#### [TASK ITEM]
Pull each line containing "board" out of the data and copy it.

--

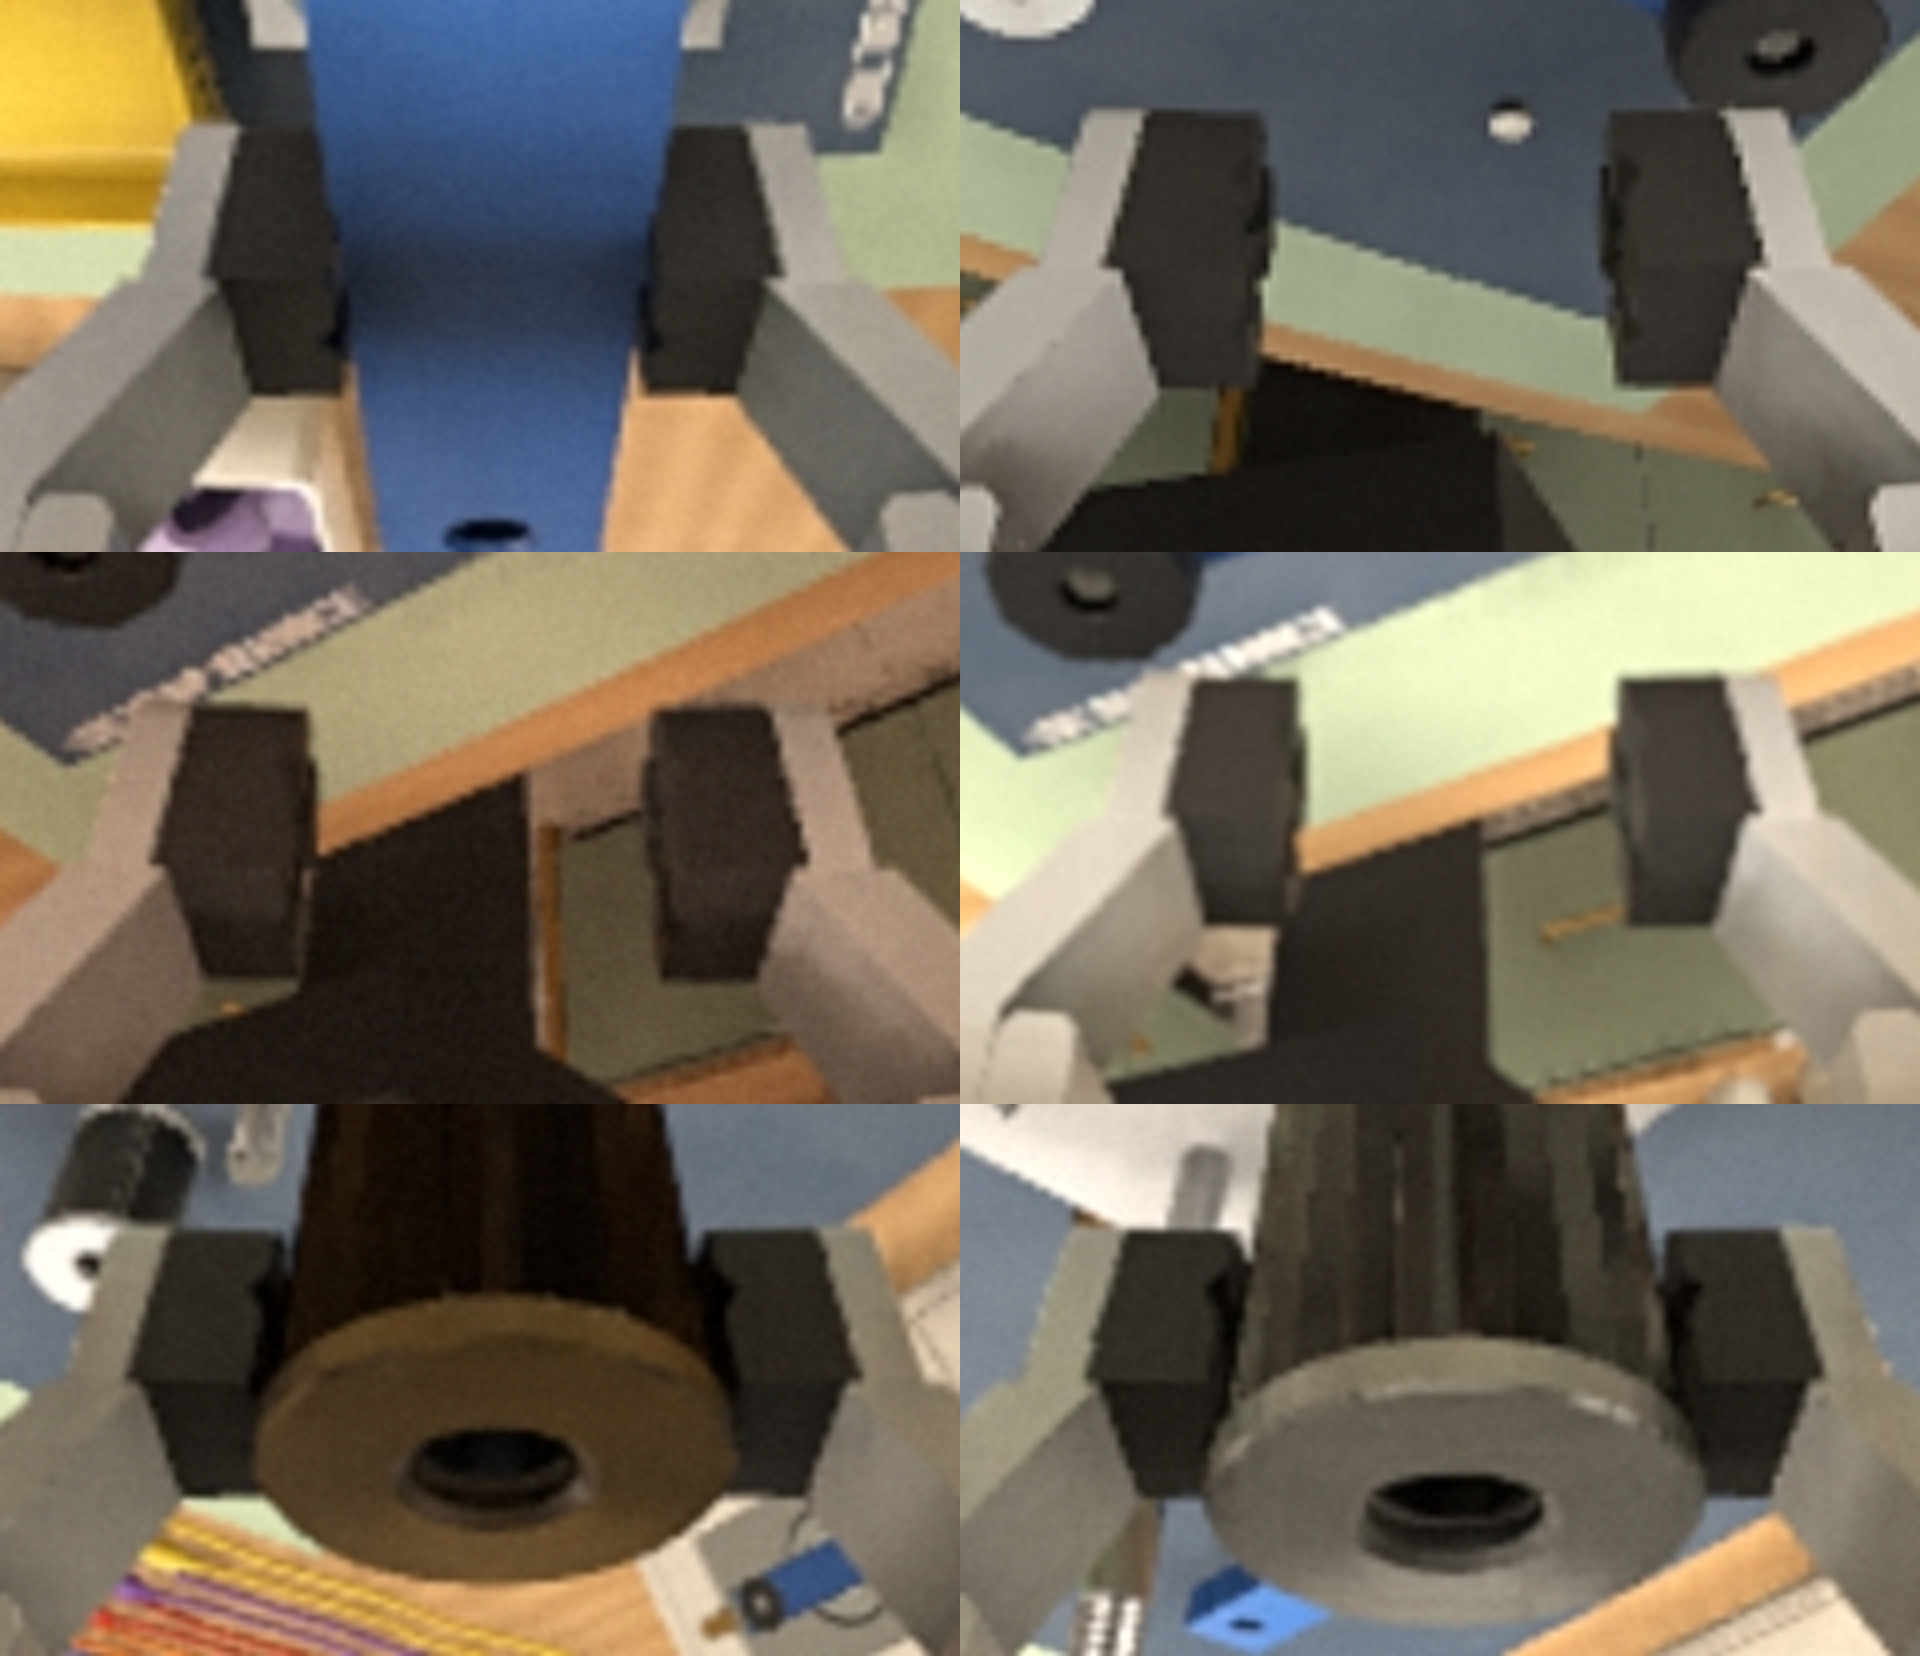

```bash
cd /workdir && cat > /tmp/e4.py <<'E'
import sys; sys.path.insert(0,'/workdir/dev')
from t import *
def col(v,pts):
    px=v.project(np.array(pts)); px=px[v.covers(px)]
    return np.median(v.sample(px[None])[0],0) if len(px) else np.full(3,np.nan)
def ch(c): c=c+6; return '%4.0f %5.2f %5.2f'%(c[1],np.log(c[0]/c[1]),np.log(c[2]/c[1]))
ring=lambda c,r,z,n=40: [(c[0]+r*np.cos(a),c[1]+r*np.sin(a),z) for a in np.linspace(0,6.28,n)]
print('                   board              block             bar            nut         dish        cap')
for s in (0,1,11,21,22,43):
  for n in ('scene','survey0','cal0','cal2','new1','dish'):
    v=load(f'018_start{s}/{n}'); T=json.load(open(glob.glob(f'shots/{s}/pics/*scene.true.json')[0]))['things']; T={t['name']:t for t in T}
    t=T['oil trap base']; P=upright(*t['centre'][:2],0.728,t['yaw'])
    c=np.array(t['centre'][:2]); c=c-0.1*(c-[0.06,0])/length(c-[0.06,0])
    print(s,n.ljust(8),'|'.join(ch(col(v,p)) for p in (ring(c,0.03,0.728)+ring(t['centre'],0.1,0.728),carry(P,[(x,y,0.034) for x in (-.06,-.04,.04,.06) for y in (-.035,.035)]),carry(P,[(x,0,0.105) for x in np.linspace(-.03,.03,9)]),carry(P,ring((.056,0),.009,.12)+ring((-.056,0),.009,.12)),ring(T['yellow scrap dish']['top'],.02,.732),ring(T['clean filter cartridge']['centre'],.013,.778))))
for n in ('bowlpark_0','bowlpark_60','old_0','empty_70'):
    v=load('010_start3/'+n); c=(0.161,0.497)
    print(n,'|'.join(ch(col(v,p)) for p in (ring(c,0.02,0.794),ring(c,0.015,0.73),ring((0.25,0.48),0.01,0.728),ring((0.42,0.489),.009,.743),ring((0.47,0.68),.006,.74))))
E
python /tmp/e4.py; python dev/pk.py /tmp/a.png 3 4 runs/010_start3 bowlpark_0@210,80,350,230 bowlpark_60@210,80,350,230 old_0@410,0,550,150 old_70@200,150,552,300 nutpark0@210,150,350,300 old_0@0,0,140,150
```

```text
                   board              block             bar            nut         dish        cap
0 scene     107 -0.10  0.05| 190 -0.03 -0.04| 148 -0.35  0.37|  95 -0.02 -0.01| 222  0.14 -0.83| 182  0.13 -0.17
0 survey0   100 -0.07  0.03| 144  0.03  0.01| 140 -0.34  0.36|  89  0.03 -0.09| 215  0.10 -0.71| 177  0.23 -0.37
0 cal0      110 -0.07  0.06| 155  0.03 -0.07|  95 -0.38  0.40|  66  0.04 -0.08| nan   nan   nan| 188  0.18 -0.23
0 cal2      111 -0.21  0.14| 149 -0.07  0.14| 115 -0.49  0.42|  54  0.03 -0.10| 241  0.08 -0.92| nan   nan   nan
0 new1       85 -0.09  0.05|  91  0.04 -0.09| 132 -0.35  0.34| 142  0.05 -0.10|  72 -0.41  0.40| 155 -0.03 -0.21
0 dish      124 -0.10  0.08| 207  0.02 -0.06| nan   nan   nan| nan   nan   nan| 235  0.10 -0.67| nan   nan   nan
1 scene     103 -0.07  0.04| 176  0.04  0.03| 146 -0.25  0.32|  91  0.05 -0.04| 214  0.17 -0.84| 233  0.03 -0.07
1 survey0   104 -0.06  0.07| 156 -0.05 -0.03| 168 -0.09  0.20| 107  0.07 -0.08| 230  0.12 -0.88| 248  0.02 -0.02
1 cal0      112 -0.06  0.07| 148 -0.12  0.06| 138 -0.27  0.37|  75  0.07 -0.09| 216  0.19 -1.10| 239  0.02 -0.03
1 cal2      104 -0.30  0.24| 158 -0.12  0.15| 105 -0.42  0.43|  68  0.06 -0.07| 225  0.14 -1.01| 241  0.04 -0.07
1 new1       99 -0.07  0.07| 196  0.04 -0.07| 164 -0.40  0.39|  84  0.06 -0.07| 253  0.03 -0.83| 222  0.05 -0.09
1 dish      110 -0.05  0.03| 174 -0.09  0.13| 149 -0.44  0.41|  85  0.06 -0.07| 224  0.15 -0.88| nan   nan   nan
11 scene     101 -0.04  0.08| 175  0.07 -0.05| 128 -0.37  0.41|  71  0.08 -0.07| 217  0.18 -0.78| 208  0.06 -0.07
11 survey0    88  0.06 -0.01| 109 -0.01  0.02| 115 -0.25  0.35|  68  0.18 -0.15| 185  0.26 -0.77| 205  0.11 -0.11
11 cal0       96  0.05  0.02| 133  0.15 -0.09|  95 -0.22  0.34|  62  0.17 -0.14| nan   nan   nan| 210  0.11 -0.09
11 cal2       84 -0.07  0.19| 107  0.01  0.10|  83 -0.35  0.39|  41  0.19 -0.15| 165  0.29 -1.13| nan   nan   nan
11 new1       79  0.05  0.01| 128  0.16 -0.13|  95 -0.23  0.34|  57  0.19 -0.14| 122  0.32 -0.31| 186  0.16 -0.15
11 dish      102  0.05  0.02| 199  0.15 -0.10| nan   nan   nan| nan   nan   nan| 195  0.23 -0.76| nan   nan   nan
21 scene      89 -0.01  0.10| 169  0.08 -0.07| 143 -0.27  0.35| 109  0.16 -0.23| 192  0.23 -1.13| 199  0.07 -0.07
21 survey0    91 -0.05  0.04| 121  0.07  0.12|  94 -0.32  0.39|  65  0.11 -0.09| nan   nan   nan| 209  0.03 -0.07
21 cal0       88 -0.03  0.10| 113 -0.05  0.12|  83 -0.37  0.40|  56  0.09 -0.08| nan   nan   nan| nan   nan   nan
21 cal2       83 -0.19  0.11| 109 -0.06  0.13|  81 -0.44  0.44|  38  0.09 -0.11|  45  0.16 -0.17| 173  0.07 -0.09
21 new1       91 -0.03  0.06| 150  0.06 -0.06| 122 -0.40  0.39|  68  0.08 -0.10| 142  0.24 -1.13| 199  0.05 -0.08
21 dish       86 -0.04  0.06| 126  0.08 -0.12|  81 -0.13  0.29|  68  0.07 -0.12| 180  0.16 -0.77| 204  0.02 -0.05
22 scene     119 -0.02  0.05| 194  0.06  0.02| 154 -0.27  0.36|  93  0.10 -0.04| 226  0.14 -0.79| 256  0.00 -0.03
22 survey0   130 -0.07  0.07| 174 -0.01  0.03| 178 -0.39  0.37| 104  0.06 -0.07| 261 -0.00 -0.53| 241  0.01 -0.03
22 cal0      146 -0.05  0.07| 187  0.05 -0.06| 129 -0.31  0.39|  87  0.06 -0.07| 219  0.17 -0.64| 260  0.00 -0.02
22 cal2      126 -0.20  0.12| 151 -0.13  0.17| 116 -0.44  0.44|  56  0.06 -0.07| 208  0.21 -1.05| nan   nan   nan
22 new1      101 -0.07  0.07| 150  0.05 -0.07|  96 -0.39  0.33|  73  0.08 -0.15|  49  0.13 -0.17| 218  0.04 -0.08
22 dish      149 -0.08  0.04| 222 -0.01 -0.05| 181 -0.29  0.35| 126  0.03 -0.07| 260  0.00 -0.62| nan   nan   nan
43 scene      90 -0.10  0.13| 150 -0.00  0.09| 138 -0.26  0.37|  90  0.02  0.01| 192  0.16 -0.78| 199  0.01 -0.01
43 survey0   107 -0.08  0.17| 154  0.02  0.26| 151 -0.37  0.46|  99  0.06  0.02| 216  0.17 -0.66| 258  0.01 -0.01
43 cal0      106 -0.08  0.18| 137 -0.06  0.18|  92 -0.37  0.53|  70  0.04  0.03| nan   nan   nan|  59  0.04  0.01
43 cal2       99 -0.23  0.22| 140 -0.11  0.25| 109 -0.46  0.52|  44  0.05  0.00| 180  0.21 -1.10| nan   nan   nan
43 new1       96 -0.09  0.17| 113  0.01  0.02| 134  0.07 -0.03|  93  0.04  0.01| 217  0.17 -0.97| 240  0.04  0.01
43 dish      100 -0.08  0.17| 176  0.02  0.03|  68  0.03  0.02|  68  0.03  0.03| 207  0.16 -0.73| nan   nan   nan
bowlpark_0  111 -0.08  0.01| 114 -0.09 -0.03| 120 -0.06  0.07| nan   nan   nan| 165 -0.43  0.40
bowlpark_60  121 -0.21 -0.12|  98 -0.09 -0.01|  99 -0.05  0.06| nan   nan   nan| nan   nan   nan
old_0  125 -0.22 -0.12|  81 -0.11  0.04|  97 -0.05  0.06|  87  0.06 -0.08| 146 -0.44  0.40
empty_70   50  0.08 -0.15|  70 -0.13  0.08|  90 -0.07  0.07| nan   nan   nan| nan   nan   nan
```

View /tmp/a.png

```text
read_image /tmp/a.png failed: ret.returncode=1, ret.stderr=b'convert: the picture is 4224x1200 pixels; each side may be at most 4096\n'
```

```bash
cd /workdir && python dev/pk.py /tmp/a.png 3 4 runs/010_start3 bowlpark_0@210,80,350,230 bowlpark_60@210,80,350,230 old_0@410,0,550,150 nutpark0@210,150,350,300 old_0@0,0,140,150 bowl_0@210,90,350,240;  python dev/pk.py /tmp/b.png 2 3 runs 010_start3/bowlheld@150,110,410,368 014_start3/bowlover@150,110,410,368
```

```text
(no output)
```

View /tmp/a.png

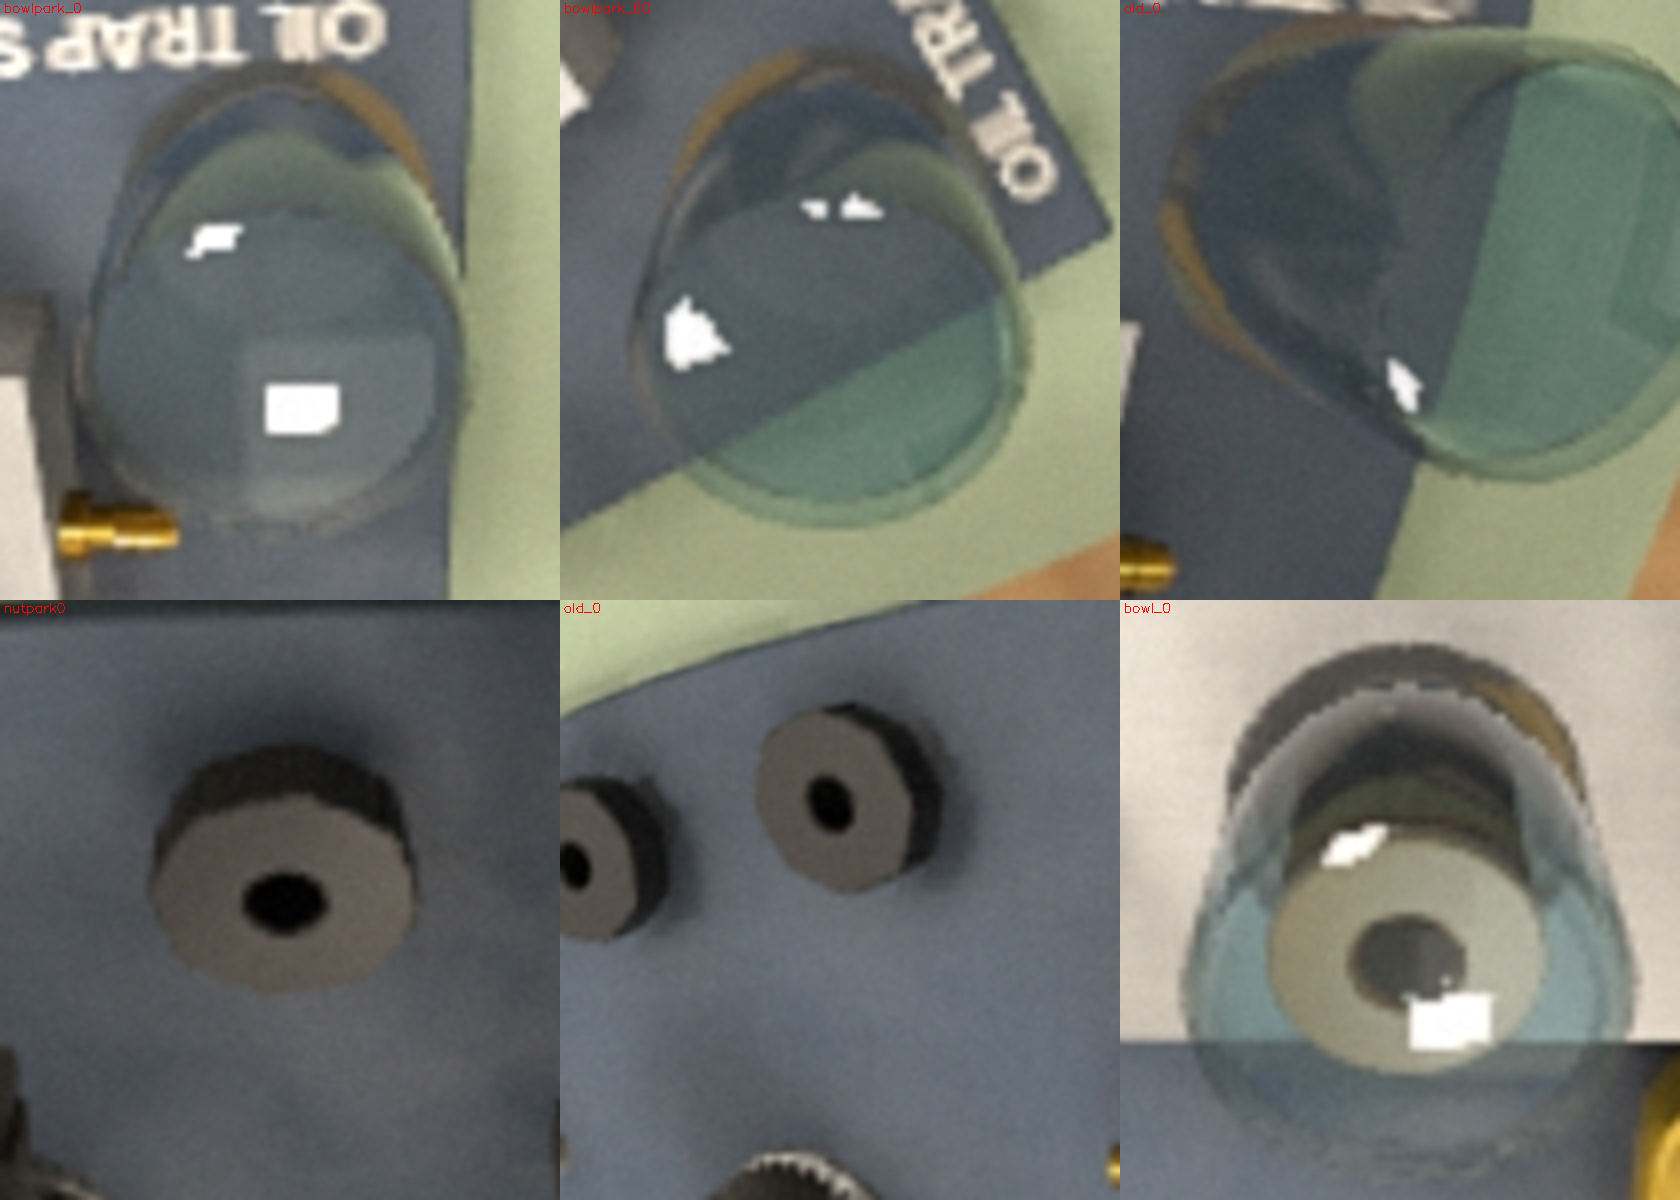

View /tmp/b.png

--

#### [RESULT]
print('                   board              block             bar            nut         dish        cap')
                   board              block             bar            nut         dish        cap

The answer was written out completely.